Hammer and the future

Matthew Dillon’s been thinking about Hammer, and how to implement clustering well enough to work as a sort of RAID replacement.  He’s written up a document describing his plans.  Some highlights:

  • writable history snapshots
  • quotas and accounting
  • live rebuilds of data from mirrors
  • and the same history, mirroring, and snapshots as before.

It’s going to be a while before this “Hammer 2” becomes a finished product, though, so don’t count on it for the next release.

5 Replies to “Hammer and the future”

  1. 1) A little disappointed that HAMMER is already obsolete and needs a “complete rewrite”
    2) Quotas: I thought the goal was to implement it in the VFS layer?

  2. Obsolete would imply that all those features are no longer useful. It’s going to work the same as before with snapshots, mirroring, history, etc, but he’s changing the underlying data format to handle multi-master work better. That’s all.

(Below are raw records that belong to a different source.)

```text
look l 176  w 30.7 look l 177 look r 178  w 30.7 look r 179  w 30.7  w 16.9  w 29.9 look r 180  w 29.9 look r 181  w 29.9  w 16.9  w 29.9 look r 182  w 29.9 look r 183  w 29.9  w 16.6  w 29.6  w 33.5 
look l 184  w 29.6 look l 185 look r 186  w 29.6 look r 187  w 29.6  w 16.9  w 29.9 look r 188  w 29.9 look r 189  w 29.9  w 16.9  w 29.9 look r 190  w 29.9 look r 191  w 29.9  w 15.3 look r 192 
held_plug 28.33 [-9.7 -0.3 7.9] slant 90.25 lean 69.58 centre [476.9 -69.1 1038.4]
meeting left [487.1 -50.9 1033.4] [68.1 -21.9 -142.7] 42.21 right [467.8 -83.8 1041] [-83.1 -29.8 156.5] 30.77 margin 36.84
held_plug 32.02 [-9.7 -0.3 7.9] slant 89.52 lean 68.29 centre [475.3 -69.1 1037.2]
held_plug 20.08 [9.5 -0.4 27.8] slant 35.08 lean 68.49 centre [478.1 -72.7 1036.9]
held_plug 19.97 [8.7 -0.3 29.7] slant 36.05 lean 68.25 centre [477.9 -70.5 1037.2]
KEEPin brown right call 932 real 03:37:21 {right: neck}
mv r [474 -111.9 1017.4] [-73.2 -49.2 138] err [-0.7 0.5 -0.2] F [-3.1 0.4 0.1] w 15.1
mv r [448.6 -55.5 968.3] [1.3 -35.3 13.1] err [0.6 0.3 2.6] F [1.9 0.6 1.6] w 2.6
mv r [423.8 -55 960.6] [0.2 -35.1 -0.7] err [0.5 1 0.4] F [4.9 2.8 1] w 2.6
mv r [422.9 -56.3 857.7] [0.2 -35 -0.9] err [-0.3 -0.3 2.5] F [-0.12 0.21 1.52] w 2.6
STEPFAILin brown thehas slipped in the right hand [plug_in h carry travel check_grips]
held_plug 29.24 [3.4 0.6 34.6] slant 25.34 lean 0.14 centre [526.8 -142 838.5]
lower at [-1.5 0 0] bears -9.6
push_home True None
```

    I’m really interested in using the mirror capability; I think even using it locally could let you do some neat things with SSDs or even with tmpfs systems…

  3. Maybe “obsolete” wasn’t the right word – more like – “end of life”.

  4. “HAMMER2 has no ‘atime’ support… The OS is expected to implement a devfs for the device space (the only space where atime is really used).

    Hm… it used to be that atime was used to detect new mail in mboxes. Has everyone switched to maildir or webmail now?

    A while ago, Linux switched from atime to relatime. It seems a good idea — all the benefits of atime, but significantly faster.